Some of the most common types of indemnification clauses are:
Example A: Imagine that you are a business owner, and you hire a contractor to complete a few renovation projects. During construction, the contractor injures the local UPS driver and damages his vehicle. The UPS driver, a third party in this scenario, would likely sue both the contractor and your business, because the incident happened on your property. Let’s assume the case goes to trial, your company is found as not liable, and the contractor is found to be 100% responsible. At this point, you will have spent a lot of money defending yourself in the lawsuit. Depending on the indemnity clause you and the contractor agreed on, your company might be entitled to reimbursement from the contractor of all the money you put toward defending yourself in the lawsuit. If you had agreed to shift all liability costs to yourself in the contract, you would not be able to receive reimbursement, even though you had nothing to do with the incident. If you had indemnified the contractor, you would be responsible for all of his costs, on top of your own.

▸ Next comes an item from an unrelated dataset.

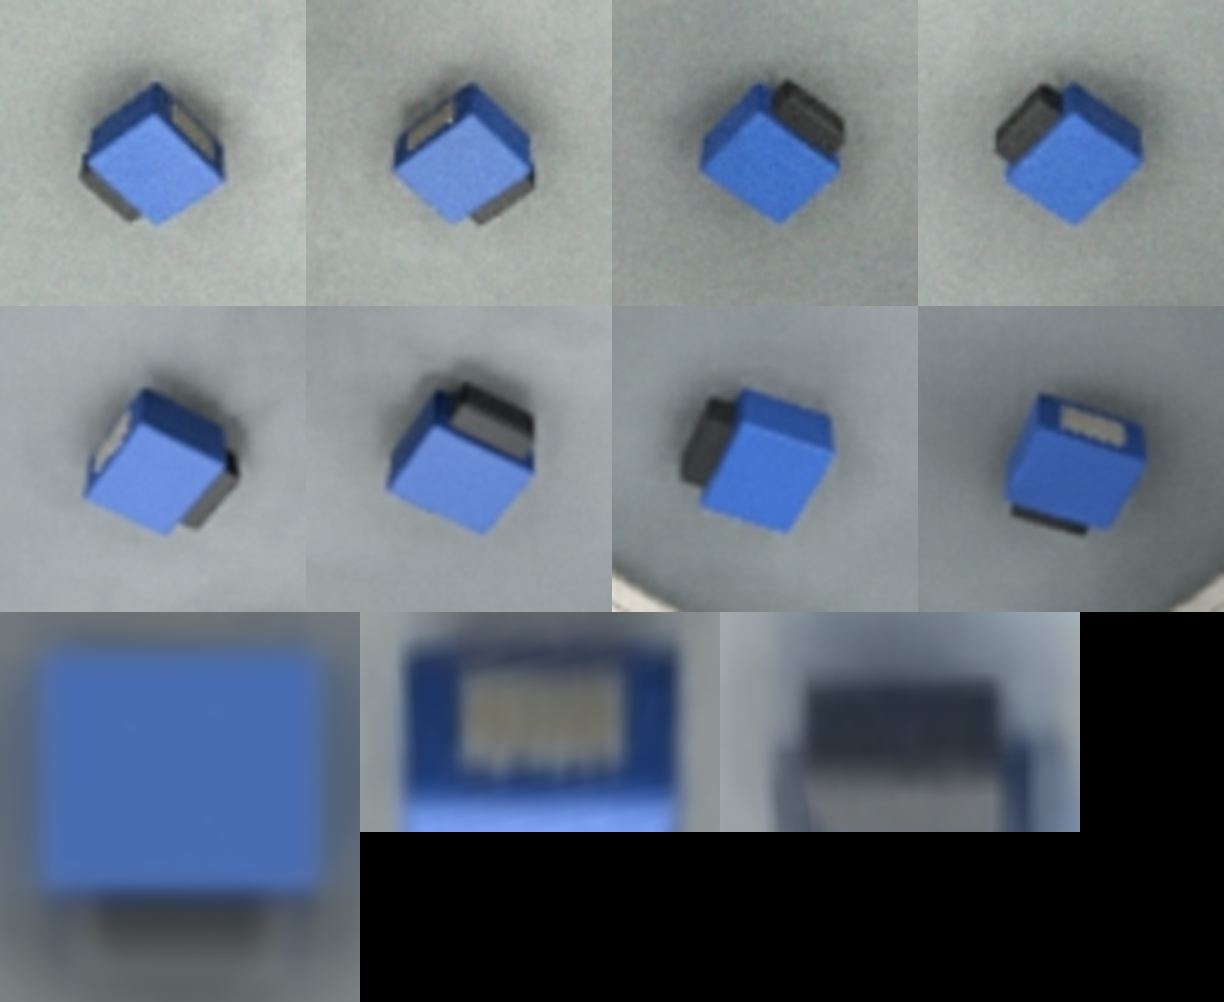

Example B: Imagine that you are a manufacturer of a technical gadget, and a distribution company sells your product for you. One day, your gadget malfunctions and explodes, injuring one of your customers. The injured customer then sues the distributor, because they sold your product to the customer. The distributor is then required to pay the customer a specified amount of money. If you provided indemnity for your distributor in the indemnity clause of your contract, the distributor would be able to turn around and request reimbursement from your company to replace the cost of paying to a third party. You might also be responsible for the distributor's court costs and legal fees along the way, depending on the fine print.
As you can see from these examples, indemnifying another party can become costly in a matter of seconds, especially if the clause is broadly worded and covers all claims, regardless of their merit.
If you’re considering indemnifying another party in a contract, consider the following:
Even if an indemnification clause doesn’t seem fair, most courts will enforce it. The court system usually says that the parties to the contract are free to allocate the risks whichever way they agree on. If both parties agree, the court will validate the current indemnity clause, even if one party seems to hold more risk than the other.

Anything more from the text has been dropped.